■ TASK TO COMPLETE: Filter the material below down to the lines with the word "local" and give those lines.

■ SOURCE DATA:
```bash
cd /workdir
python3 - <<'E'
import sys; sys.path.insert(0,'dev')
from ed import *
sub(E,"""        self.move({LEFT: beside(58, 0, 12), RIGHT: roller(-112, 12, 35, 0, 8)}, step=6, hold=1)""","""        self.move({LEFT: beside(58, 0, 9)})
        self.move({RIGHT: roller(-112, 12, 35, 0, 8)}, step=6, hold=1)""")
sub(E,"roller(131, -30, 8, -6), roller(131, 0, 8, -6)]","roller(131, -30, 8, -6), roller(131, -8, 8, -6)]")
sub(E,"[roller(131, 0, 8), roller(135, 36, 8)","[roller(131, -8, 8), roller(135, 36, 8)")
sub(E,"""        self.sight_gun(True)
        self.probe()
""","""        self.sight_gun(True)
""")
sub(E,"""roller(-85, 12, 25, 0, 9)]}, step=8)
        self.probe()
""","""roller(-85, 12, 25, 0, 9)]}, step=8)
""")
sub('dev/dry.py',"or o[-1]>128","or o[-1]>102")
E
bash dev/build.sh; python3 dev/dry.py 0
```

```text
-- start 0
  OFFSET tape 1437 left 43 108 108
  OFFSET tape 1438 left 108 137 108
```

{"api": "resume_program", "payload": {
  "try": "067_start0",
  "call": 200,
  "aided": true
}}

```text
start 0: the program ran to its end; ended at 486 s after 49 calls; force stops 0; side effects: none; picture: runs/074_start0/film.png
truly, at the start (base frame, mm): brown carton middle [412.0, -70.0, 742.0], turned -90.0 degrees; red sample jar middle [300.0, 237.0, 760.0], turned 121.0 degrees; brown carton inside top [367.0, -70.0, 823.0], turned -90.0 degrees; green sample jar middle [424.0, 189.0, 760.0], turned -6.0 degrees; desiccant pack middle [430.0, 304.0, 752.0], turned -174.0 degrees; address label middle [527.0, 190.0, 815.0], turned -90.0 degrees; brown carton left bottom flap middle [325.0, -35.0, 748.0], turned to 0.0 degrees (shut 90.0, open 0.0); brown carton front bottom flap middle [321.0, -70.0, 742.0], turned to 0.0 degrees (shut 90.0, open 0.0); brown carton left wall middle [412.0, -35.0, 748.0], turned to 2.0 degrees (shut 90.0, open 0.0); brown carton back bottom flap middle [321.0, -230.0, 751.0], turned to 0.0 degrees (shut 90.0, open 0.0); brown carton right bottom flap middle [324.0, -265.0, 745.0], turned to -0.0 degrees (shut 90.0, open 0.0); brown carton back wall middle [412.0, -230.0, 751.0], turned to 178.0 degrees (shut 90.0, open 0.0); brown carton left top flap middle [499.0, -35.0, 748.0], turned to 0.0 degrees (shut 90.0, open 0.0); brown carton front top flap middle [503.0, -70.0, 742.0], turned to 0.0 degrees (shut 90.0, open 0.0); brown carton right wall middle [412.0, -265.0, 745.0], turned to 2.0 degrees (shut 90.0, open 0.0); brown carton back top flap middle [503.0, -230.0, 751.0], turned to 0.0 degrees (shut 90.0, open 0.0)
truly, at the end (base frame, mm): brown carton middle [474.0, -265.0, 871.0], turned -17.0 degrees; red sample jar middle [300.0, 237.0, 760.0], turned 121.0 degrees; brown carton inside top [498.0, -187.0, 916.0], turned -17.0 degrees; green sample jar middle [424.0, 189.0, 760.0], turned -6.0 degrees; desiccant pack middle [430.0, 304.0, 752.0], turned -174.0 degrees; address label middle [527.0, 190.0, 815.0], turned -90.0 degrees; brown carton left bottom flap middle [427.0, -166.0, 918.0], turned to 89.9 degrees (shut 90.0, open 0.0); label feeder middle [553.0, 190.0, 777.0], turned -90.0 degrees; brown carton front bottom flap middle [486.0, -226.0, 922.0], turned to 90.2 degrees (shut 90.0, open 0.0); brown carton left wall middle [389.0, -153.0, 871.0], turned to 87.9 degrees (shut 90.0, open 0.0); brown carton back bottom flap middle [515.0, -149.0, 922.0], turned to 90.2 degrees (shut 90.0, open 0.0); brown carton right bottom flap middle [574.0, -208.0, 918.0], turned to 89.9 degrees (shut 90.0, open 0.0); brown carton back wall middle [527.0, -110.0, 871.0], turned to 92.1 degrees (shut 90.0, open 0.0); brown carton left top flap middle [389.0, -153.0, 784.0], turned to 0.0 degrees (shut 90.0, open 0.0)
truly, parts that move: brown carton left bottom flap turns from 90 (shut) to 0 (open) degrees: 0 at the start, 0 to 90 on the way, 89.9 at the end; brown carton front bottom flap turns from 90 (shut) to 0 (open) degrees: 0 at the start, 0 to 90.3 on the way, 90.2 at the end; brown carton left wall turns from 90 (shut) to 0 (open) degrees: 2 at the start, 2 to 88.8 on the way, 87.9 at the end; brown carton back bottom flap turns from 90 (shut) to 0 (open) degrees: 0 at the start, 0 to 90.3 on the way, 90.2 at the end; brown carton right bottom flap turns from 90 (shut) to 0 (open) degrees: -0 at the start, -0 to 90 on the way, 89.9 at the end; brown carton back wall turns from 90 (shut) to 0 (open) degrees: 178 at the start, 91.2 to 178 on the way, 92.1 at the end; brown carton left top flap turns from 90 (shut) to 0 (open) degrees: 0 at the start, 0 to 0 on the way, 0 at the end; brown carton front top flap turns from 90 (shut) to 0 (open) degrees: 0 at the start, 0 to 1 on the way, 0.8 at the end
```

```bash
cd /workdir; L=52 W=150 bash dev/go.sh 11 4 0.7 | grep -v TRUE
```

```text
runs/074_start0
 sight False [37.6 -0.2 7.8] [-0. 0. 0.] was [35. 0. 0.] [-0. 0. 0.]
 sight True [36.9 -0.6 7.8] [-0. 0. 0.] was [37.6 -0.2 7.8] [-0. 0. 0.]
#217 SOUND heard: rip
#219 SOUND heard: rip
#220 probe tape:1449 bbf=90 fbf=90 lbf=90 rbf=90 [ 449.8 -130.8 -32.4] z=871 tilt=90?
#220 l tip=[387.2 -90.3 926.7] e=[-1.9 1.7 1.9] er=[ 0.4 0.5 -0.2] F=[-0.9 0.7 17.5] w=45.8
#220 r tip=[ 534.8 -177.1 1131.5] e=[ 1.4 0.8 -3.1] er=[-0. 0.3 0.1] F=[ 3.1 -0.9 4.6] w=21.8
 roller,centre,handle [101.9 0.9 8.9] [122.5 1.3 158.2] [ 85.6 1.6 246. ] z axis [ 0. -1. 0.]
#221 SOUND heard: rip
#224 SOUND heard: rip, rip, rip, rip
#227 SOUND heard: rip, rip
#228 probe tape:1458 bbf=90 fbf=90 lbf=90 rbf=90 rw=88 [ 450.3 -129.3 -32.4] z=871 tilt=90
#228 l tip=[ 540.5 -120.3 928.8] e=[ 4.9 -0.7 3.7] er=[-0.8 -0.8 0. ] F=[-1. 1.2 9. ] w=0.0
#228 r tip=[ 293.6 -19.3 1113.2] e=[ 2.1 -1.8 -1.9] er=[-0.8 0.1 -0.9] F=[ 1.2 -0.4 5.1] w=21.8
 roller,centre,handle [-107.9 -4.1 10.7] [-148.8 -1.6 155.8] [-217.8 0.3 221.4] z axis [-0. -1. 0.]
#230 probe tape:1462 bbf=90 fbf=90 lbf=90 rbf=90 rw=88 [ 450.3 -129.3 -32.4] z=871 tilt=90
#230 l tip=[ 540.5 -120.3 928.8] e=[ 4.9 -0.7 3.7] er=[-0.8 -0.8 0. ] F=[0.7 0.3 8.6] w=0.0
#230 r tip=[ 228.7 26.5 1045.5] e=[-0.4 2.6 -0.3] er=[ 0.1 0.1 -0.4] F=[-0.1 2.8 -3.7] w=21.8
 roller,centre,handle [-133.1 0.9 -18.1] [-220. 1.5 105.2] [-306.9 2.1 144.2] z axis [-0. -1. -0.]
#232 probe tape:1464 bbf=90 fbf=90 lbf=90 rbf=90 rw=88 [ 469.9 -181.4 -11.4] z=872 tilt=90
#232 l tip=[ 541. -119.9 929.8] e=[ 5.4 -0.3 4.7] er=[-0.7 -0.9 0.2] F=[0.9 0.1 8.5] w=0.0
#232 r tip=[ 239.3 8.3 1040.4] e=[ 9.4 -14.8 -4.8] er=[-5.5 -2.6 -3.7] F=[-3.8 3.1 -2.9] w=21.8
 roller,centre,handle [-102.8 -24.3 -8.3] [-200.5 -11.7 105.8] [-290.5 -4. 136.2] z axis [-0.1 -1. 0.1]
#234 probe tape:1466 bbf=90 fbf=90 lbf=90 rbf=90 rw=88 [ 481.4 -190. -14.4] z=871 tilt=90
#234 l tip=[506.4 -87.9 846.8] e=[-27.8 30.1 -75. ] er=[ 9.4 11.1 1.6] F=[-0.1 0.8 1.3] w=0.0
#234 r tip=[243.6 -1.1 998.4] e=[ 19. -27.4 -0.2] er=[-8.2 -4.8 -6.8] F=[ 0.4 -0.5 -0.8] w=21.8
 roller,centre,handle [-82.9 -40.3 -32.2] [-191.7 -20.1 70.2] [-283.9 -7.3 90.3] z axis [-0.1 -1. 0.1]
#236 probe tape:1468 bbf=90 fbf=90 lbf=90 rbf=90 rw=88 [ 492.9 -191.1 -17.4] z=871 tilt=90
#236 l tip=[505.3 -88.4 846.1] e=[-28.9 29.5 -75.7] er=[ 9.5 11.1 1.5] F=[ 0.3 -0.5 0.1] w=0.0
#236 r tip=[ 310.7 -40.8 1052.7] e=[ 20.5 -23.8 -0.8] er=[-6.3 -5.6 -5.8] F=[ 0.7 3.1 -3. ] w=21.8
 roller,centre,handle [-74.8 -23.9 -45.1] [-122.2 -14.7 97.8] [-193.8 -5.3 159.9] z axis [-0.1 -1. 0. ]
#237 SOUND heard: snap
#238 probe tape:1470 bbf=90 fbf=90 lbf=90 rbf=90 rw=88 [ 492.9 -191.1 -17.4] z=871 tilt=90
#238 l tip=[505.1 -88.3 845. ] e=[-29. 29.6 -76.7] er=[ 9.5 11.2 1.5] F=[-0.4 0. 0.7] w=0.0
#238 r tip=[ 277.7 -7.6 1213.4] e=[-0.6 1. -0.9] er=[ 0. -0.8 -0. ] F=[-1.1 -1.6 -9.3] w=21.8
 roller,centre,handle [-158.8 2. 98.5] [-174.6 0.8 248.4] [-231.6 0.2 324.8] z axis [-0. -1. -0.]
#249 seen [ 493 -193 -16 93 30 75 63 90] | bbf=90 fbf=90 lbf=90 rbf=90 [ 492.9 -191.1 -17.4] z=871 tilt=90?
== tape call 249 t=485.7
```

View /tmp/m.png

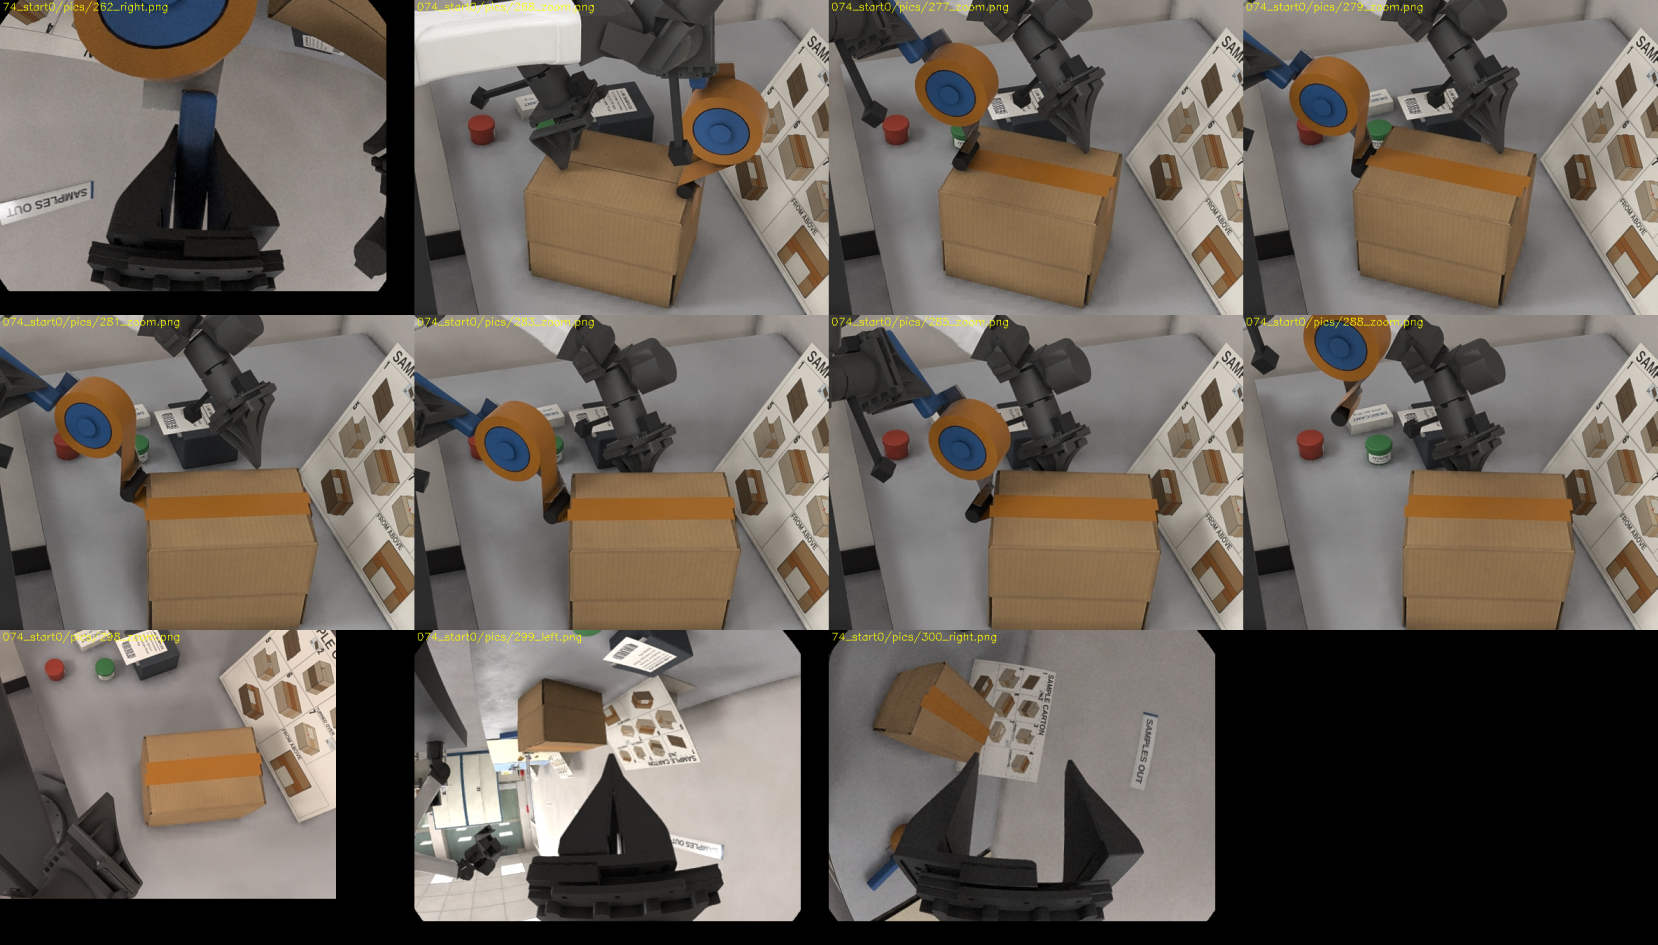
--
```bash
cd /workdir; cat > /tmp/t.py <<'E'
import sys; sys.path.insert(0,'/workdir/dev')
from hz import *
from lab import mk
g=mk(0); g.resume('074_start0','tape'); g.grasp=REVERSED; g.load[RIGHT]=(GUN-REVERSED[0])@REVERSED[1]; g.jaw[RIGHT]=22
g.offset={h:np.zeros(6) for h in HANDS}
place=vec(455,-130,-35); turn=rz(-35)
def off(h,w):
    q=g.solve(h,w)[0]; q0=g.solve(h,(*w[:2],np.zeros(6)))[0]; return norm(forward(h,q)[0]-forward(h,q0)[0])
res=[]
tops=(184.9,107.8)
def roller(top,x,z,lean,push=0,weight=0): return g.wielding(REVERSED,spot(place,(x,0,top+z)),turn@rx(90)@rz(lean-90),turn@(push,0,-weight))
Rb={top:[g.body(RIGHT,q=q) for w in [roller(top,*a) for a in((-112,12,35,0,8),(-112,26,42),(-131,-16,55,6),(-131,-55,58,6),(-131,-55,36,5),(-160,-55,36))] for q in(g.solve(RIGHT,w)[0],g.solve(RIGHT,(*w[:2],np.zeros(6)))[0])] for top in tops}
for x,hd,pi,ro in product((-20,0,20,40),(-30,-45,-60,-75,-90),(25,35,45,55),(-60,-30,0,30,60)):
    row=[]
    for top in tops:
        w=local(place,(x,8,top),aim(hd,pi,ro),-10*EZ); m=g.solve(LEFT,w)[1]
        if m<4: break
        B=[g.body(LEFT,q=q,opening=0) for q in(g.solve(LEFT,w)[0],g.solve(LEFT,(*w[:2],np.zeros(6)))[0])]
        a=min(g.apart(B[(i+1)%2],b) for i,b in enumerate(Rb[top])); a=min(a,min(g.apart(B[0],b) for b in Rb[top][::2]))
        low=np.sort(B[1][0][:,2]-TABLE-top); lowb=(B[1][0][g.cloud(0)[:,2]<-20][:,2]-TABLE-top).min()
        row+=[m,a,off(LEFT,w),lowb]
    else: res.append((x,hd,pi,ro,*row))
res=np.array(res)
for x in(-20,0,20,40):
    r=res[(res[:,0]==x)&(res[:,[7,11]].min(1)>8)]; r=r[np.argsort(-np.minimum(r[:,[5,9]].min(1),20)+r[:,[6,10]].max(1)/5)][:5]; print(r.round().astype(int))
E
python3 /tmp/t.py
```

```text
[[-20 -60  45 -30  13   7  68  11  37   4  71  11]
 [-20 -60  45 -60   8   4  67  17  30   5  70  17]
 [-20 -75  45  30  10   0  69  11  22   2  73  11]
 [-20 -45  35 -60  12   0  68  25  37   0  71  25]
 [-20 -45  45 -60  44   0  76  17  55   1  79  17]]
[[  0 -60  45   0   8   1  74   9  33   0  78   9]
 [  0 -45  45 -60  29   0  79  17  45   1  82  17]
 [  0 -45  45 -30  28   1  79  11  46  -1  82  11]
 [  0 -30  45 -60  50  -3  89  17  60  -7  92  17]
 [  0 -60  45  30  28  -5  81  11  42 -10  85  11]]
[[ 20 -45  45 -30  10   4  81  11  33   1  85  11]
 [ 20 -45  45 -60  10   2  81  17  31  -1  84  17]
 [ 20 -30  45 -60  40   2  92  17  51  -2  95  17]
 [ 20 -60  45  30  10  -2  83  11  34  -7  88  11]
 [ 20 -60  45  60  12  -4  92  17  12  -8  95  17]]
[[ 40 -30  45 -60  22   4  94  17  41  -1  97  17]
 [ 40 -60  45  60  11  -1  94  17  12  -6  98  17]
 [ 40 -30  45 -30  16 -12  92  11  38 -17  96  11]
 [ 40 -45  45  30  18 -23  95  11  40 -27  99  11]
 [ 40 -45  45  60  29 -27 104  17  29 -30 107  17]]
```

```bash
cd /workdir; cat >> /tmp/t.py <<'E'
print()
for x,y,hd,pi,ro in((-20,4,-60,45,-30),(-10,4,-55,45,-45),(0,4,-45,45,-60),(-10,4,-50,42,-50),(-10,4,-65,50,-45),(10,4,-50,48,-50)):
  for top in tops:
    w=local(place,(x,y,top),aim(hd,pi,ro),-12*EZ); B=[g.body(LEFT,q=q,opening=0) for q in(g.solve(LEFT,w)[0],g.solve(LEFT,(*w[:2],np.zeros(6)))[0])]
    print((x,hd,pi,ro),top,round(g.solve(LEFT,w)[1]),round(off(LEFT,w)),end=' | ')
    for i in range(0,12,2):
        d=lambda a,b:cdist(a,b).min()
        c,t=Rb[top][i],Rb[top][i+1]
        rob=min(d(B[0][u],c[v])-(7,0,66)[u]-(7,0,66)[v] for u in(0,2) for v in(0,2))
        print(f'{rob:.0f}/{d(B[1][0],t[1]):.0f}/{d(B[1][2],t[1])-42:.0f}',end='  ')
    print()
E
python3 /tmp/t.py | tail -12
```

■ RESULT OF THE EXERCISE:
        w=local(place,(x,8,top),aim(hd,pi,ro),-10*EZ); m=g.solve(LEFT,w)[1]
    w=local(place,(x,y,top),aim(hd,pi,ro),-12*EZ); B=[g.body(LEFT,q=q,opening=0) for q in(g.solve(LEFT,w)[0],g.solve(LEFT,(*w[:2],np.zeros(6)))[0])]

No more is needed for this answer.